Investigating Hyperfamiliarity for Faces

These tests helped me understand where I stood on the spectrum. But I wanted to understand more about what is happening in the brain when we "recognize" unfamiliar individuals. Researching further, I read about a disorder called hyperfamiliarity for faces (HFF), in which unfamiliar faces appear familiar. Superficially, this sounded like it could pertain to me. But the few of recorded occurrences all took place after a health incident such as a convulsion or stroke, unlike the quirk that I've been noticing my whole grown-up existence.

Through scientific platforms, experts have heard from about 24,000 prosopagnosics, as well as people with all kinds of facial recognition challenges, including sight abnormalities, like when faces appear to be liquefying. Researchers study many of these people, using methods like the known/unknown countenances task and the memory for faces evaluation.

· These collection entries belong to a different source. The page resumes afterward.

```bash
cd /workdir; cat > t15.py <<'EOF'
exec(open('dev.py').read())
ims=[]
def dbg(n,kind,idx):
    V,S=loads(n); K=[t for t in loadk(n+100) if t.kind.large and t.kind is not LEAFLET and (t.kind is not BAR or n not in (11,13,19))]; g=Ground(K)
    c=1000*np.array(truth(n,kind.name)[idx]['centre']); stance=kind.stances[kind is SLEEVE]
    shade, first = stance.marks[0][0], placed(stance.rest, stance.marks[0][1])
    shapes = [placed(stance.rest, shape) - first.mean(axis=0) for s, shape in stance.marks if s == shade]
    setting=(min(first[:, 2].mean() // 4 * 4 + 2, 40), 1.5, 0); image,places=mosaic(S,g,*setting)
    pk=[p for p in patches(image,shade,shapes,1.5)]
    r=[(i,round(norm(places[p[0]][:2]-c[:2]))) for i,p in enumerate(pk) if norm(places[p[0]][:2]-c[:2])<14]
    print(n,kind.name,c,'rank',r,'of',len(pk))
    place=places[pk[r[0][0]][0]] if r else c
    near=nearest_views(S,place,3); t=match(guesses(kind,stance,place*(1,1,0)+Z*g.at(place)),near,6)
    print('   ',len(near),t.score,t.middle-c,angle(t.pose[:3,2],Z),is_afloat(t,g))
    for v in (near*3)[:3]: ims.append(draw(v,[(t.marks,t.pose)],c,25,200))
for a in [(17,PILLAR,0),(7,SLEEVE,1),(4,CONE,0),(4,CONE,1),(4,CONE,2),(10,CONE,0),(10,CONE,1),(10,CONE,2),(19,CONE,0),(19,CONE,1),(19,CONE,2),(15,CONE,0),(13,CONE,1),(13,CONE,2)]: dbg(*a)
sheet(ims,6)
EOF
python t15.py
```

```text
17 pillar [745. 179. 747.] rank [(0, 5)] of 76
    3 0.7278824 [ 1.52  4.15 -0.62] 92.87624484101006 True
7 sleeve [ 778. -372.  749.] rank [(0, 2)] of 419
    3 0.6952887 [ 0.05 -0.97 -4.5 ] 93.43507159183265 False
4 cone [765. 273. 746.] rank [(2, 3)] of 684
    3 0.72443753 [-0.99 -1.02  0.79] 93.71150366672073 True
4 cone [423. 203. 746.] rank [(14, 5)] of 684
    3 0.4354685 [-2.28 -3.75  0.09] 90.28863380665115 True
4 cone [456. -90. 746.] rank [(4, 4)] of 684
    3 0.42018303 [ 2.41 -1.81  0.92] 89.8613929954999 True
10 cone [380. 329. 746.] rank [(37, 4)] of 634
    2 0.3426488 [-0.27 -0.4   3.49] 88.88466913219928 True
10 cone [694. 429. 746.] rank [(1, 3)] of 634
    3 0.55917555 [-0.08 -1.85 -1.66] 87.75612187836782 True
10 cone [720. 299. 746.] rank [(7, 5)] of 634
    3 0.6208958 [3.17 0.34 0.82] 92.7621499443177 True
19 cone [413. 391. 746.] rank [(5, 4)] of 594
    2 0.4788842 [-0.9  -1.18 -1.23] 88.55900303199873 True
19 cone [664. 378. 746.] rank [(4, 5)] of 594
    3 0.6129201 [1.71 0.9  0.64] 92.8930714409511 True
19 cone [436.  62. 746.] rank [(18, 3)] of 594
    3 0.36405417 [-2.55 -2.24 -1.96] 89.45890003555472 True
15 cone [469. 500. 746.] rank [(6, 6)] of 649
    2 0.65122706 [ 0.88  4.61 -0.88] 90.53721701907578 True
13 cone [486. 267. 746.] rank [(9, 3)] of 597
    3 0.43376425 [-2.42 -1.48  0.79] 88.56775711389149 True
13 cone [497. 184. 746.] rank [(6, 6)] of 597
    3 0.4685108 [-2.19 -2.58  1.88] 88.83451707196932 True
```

Experts have heard from only a small number of people with potential HFF in extended periods of investigation.

"The frequency is quite low," one expert said of HFF. However, they speculated that there may be a spectrum, with some people who think every face is known, and others, like me, who only experience it a multiple instances a month.

{Understanding

Shelby Brooks
Shelby Brooks

A seasoned real estate expert specializing in luxury properties in Italy, with over 15 years of experience in the Capri market.